Halt doubling of NSSF deductions until appeal court case is settled

payslip, deductions
Photo credit: Compiled by John Waweru | Designed by Gennevieve Awino

February will mark the start of the third year of implementing the controversial National Social Security Fund Act 2013, with the contributions by employers and employees to the NSSF going up once again.

Maximum NSSF contribution will rise to Sh4,320 per employee from the current Sh2,160, with employers matching this figure.

This marks yet another onslaught on payslips after the State, not so long ago, introduced 2.75 percent and 1.5 percent deductions on gross pay to fund healthcare and housing programmes, respectively. It is not in vain that all these three deductions were challenged in court.

While the court cleared the government on the healthcare and housing deductions, the NSSF matter is not yet over, raising questions over the legality of the continued implementation of the NSSF Act.

The Supreme Court's judgment of February 21, 2024, which confirmed that the Employment and Labour Relations Court (ELRC) had jurisdiction over the petition challenging the constitutionality of the NSSF Act, effectively nullified the Court of Appeal's previous ruling that had upheld the constitutionality of the Act.

The import of the Supreme Court judgment is that the Act’s status reverted to the position of unconstitutionality as held by the ELRC on September 19, 2022 and that the Court of Appeal orders of February 3, 2023 are no longer enforceable.

Despite the Supreme Court's ruling, the NSSF issued a public notice on February 22, 2024, asserting that the NSSF Act, 2013, remains in force and instructing employers to continue remitting contributions at the new rates.

This NSSF position is contentious and a deliberate misinterpretation of judicial decisions to ensure continued contributions. The NSSF's stance not only complicates the legal landscape but also creates uncertainty for employers and employees who are left in limbo regarding their contribution obligations.

The subsequent implementation of the third-year progression rates of contributions effective February 2025, should remain in abeyance until the Court of Appeal sets aside the decision of the ELRC. This will ensure that any enforcement of the Act is legally sound and respects the judicial hierarchy, providing clarity and fairness for all stakeholders involved.

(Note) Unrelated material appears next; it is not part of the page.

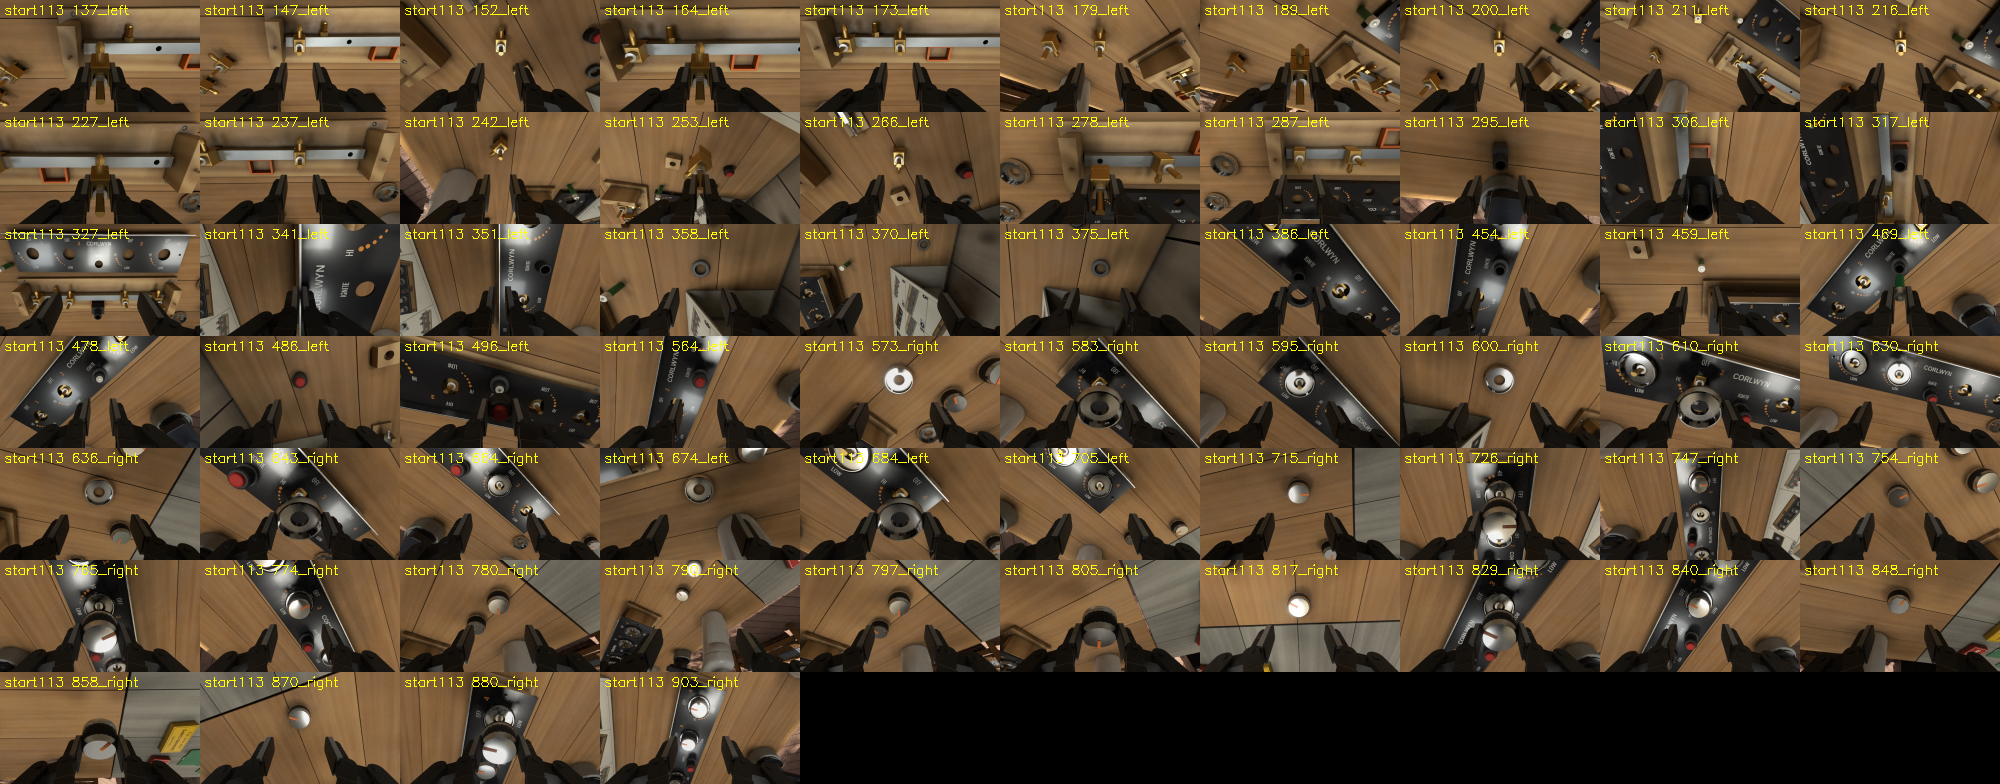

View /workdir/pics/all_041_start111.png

It is imperative that the NSSF adheres to a transparent and consistent application of judicial decisions to uphold the integrity of Kenya's legal framework and safeguard the interests of all parties involved.

Public institutions should lead from the front in defending the constitution and rule of law, which in fact, is the basis of their very existence.

Courts have on several occasions called out the State and its institutions for ignoring public participation when rolling out new policies. Many of these institutions have also gone ahead to ignore court orders.

It is no wonder that the latest Public Service Commission data shows the value of lawsuits against public institutions rose 2.4 times to Sh43.8 billion in the financial year ended June 2024 from Sh18.47 billion a year earlier.

This was from 559 cases, coming in the period the State also lost 769 other cases that were of declaratory orders.